I was already assuming the files are cached.  The parsing, computation, and IO (incl writes) on the tag file are the primary costs.  When I do a sync that updates 150k files out of 400k total, SE took several seconds to scan and find the 150,000 files that need to be tagged, and then SE took up to 15 minutes to actually retag those files (those numbers are from SE14 on 2yr old hardware with rotational drives, not ssd).  That's why I don't think it would make any noticable improvement to get the list of changed files from git -- it would micro-optimize the "several seconds" part, without addressing the "15 minutes" part.


Also to consider, depending on the git operation, you're not guaranteed that those files that you're pulling in haven't changed since you last looked at them, and so would need to be re-indexed anyways.  Of course, git would know this - I think that it generates a unique hash per file based on something - contents likely I think.  If you tracked those hashes you could be even smarter and use that to whittle down the list that would need re-indexing.

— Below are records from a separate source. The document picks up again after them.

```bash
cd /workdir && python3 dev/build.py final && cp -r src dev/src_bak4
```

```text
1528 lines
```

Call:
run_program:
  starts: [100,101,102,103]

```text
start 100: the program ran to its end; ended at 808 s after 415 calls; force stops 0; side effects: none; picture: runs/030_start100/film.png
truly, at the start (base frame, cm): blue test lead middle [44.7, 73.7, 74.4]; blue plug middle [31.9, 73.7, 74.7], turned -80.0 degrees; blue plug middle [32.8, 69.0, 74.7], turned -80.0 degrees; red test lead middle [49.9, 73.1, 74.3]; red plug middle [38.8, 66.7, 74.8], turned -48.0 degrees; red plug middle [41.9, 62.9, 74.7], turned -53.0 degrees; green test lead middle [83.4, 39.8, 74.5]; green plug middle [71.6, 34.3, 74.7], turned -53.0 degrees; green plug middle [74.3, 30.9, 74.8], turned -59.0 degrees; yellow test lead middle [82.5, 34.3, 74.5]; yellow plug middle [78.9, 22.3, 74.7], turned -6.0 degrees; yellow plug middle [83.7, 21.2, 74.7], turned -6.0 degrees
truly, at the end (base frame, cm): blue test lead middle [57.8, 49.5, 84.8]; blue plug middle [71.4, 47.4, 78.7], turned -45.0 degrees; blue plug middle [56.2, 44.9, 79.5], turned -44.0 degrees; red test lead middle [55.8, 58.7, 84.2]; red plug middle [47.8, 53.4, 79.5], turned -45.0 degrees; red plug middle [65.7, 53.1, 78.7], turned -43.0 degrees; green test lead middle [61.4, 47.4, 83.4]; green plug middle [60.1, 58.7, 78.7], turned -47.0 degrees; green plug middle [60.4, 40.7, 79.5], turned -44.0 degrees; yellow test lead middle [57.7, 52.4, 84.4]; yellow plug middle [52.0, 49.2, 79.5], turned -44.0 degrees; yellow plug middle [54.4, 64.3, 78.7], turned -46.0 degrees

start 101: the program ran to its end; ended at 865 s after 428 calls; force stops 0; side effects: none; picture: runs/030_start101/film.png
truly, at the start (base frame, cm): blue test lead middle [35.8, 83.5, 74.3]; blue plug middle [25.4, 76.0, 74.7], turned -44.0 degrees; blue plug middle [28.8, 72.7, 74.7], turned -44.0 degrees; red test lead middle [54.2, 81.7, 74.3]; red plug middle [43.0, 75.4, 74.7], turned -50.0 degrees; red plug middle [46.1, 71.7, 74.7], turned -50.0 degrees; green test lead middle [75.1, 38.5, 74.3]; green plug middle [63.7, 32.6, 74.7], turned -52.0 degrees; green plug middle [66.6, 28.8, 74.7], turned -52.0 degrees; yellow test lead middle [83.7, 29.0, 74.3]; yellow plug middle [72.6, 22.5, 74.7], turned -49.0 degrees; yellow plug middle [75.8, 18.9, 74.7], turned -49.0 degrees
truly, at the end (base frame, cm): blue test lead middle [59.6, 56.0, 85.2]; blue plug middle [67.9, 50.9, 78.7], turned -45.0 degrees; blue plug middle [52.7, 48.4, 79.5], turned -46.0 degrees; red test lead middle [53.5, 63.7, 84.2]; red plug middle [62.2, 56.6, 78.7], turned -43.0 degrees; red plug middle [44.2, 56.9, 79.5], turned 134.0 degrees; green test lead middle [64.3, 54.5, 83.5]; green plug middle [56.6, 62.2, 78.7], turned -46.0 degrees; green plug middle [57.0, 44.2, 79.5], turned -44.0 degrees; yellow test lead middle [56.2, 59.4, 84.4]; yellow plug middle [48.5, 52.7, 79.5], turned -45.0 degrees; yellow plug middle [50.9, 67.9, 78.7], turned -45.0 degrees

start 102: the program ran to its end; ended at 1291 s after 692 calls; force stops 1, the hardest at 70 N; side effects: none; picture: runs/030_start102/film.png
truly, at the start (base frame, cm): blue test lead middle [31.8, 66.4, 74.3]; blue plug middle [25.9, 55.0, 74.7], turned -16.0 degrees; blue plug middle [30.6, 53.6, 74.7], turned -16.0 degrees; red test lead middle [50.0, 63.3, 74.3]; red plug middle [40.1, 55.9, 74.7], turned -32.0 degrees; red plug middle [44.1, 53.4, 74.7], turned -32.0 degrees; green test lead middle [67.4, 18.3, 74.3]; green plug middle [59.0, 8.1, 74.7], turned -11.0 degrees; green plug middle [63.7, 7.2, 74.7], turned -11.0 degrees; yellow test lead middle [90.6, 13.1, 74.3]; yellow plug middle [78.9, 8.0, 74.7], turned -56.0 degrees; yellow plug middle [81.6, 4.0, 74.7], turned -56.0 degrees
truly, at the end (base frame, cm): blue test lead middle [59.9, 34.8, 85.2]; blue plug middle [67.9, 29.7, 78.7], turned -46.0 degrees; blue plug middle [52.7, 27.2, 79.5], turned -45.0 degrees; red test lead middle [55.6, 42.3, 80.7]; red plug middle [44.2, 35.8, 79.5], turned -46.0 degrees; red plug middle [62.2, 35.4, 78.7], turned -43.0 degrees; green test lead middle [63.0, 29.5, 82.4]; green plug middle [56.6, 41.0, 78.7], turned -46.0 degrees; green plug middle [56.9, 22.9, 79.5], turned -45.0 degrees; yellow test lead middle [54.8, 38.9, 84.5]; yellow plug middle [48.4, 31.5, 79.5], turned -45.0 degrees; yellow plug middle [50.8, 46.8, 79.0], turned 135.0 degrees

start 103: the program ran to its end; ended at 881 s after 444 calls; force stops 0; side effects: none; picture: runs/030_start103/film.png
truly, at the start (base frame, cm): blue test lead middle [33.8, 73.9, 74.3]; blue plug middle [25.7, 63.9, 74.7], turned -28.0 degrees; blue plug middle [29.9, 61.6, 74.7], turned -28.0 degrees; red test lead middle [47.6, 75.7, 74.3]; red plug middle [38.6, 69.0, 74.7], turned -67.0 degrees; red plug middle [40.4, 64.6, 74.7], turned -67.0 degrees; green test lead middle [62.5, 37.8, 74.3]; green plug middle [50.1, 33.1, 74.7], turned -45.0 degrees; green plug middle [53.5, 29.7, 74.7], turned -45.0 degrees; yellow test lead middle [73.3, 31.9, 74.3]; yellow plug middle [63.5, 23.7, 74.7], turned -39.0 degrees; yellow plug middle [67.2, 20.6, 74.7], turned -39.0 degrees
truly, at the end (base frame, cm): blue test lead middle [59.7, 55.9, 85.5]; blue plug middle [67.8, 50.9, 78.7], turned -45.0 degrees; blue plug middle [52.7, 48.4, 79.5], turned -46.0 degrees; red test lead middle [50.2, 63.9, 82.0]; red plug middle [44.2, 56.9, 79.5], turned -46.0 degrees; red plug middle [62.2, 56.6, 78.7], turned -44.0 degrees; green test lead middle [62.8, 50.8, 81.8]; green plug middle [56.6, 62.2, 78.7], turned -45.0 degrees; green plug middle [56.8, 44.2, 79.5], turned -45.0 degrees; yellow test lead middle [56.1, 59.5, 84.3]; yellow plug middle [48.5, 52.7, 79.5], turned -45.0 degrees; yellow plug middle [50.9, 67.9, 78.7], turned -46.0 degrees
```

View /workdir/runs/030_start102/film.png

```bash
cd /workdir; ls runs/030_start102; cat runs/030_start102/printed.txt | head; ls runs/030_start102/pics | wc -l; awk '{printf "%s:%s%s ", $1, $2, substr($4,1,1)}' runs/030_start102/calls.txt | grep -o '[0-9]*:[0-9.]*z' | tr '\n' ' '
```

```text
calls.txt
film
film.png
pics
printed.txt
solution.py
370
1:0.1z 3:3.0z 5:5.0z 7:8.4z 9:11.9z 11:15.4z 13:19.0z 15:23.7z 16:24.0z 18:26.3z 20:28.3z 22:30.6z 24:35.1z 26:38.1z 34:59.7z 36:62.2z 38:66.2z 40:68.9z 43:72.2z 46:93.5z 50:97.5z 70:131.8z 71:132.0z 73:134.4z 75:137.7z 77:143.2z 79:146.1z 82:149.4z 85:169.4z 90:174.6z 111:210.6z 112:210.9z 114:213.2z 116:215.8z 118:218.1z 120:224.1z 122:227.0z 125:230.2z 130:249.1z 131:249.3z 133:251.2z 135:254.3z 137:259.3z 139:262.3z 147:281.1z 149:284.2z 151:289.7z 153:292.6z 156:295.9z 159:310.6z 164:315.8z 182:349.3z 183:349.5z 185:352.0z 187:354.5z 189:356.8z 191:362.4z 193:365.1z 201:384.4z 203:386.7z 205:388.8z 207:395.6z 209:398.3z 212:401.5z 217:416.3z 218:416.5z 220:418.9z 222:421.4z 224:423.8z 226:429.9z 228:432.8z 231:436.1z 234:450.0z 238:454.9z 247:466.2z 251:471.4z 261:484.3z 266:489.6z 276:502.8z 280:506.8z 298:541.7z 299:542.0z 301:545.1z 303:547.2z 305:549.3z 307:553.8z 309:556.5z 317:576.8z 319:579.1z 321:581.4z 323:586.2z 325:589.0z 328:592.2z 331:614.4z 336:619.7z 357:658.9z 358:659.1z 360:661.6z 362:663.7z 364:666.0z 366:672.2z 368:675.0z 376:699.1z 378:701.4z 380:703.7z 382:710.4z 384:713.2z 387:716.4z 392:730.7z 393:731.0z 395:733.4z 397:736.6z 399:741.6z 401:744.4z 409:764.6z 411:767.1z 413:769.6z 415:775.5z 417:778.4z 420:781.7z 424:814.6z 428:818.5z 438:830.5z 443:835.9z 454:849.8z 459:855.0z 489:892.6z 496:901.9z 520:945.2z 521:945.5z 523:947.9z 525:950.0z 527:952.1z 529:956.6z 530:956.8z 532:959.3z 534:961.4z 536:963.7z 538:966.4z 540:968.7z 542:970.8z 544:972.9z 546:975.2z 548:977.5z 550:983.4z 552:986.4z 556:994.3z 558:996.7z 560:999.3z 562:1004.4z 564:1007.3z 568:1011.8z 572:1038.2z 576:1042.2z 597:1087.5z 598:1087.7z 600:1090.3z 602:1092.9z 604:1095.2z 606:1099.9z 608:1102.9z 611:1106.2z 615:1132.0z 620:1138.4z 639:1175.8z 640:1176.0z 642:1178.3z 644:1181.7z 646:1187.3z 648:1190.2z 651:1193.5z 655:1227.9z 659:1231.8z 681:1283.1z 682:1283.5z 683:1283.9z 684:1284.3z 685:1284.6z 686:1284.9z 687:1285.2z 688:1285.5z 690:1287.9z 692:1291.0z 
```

The SE tag file already includes timestamps of the files.  Git only updates the timestamps on files that changed.  So if the tag file is swapped out by git, then SE will already quickly see which files are different relative to what the tag file knows about, and SE retags only the files that aren't already up-to-date in the newly-swapped-in tag file.  That's how & why storing the tag file in git can potentially make a big improvement to the retagging cost.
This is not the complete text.